Empresas do setor pesqueiro em Santa Catarina e no Pará, que mantêm contratos de longo prazo com importadores americanos, enfrentam renegociações forçadas de preço e cancelamento de pedidos. No café, tradings e produtores observam margens comprimidas e aumento da incerteza contratual.
A tendência é de agravamento.

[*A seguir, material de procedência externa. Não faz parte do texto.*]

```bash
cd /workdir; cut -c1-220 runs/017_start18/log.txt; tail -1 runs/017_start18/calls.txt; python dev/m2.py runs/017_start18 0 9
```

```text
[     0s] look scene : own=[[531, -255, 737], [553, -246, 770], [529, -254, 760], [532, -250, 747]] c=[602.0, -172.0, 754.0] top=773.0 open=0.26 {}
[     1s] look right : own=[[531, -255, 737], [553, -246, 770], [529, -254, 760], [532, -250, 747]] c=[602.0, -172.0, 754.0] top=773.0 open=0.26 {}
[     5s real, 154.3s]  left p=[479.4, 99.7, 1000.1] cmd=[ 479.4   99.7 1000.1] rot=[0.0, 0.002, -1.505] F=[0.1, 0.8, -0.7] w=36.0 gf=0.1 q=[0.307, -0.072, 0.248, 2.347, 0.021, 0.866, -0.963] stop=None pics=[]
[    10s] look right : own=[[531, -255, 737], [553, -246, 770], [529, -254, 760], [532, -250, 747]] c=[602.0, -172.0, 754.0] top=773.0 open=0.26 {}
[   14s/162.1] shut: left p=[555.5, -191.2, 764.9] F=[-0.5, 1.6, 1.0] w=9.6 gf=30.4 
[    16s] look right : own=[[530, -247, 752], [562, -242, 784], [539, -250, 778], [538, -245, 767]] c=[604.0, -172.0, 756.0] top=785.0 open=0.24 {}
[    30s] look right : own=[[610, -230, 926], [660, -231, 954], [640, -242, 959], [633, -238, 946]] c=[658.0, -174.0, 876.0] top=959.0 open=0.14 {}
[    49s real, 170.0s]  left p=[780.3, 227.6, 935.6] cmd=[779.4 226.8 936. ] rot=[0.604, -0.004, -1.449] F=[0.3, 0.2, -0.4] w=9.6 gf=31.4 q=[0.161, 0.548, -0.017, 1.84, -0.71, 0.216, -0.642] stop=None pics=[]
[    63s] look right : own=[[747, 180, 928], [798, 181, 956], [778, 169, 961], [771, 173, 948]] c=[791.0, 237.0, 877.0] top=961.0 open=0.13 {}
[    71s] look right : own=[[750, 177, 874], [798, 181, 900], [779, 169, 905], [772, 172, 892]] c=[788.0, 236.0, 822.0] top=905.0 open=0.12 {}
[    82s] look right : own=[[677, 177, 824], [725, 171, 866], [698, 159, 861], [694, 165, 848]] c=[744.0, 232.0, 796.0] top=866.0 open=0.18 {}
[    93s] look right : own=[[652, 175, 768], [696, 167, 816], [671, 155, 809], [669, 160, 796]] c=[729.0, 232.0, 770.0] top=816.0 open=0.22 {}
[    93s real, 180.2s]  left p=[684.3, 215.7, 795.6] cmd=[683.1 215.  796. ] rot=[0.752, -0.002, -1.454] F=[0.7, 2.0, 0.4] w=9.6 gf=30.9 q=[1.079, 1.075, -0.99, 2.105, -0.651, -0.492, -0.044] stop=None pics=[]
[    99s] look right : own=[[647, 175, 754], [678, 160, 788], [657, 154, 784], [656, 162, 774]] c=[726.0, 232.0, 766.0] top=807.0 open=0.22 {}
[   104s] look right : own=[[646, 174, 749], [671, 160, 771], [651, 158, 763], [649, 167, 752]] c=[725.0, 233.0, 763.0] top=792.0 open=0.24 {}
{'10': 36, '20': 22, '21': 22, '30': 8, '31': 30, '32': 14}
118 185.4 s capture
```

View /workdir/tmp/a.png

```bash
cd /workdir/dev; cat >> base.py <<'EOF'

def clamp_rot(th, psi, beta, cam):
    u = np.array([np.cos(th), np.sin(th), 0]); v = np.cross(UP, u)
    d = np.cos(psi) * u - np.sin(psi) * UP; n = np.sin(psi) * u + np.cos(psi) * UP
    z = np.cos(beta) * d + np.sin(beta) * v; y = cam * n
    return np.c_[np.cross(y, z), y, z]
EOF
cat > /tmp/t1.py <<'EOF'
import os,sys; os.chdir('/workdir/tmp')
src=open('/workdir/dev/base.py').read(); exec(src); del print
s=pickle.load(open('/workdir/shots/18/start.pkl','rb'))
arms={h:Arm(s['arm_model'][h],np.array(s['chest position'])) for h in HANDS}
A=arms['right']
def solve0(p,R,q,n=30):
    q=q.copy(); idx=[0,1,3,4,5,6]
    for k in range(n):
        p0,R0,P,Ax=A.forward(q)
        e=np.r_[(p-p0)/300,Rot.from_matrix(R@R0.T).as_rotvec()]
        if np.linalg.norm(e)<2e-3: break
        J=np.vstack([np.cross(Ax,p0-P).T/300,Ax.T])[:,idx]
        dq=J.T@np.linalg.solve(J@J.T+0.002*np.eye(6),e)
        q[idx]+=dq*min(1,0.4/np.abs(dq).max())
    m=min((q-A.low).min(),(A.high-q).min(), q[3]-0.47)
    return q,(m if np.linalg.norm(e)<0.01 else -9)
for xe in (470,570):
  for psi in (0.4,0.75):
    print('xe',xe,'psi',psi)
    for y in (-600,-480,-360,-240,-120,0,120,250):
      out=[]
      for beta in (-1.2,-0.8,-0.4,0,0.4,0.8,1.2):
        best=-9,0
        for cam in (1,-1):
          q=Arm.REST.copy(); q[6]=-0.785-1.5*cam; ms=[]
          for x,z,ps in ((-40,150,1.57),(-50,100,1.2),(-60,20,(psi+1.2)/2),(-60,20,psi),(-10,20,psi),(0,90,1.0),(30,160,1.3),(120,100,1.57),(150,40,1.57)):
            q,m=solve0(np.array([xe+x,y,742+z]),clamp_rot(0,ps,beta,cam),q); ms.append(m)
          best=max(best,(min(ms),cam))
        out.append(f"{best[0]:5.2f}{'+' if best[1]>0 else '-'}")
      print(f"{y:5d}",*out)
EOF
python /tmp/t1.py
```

Congressistas norte-americanos já discutem a ampliação da lista de produtos sujeitos às tarifas e não descartam medidas adicionais caso o Brasil mantenha o atual nível de comércio com a Rússia
Na Europa, a sinalização segue a mesma direção: autoridades da União Europeia indicaram que poderão adotar medidas semelhantes, alinhando-se à lógica política norte-americana.
Uma eventual ação coordenada entre Washington e Bruxelas teria potencial para ampliar de forma significativa o impacto econômico sobre a pauta exportadora brasileira.
Do ponto de vista jurídico, é essencial distinguir tarifas de sanções financeiras. As tarifas elevam o custo de entrada no mercado-alvo e afetam a competitividade, exigindo revisão de contratos, inserção de cláusulas de hardship e reorganização de cadeias de suprimento.
Já as sanções financeiras — como bloqueios de ativos, inclusão em listas da OFAC e restrições a transações em dólar — não fazem parte desse pacote, mas permanecem como risco em um cenário de deterioração diplomática.
O ordenamento jurídico brasileiro oferece instrumentos para mitigar efeitos internos. A Constituição Federal assegura a livre iniciativa e a liberdade de comércio, enquanto o Código Civil, nos artigos 393 e 478, prevê hipóteses de revisão contratual ou exoneração de responsabilidade em casos de impossibilidade de cumprimento ou onerosidade excessiva.
No plano multilateral, o Brasil poderia recorrer à Organização Mundial do Comércio (OMC) para contestar tarifas consideradas incompatíveis com compromissos internacionais, embora essa via dependa de ação estatal e tenha prazos dilatados.
A conclusão é inequívoca: as tarifas de 2025 não são apenas uma medida de política comercial, mas um recado político. Empresas brasileiras com exposição aos mercados dos EUA e da União Europeia precisam compreender que, num ambiente em que geopolítica e comércio se entrelaçam, a prevenção é indispensável.
Diversificação de mercados, adaptação contratual, implementação de programas robustos de trade compliance e planejamento societário internacional são passos essenciais para preservar receitas e competitividade diante de um cenário de pressão política travestida de medida econômica.
Fernando Augusto Queiroz Negrão é mestre em Direito Empresarial, advogado licenciado no Brasil (OAB) e Estados Unidos pelo Estado de Nova Iorque (BAR) e sócio da @ArborLex.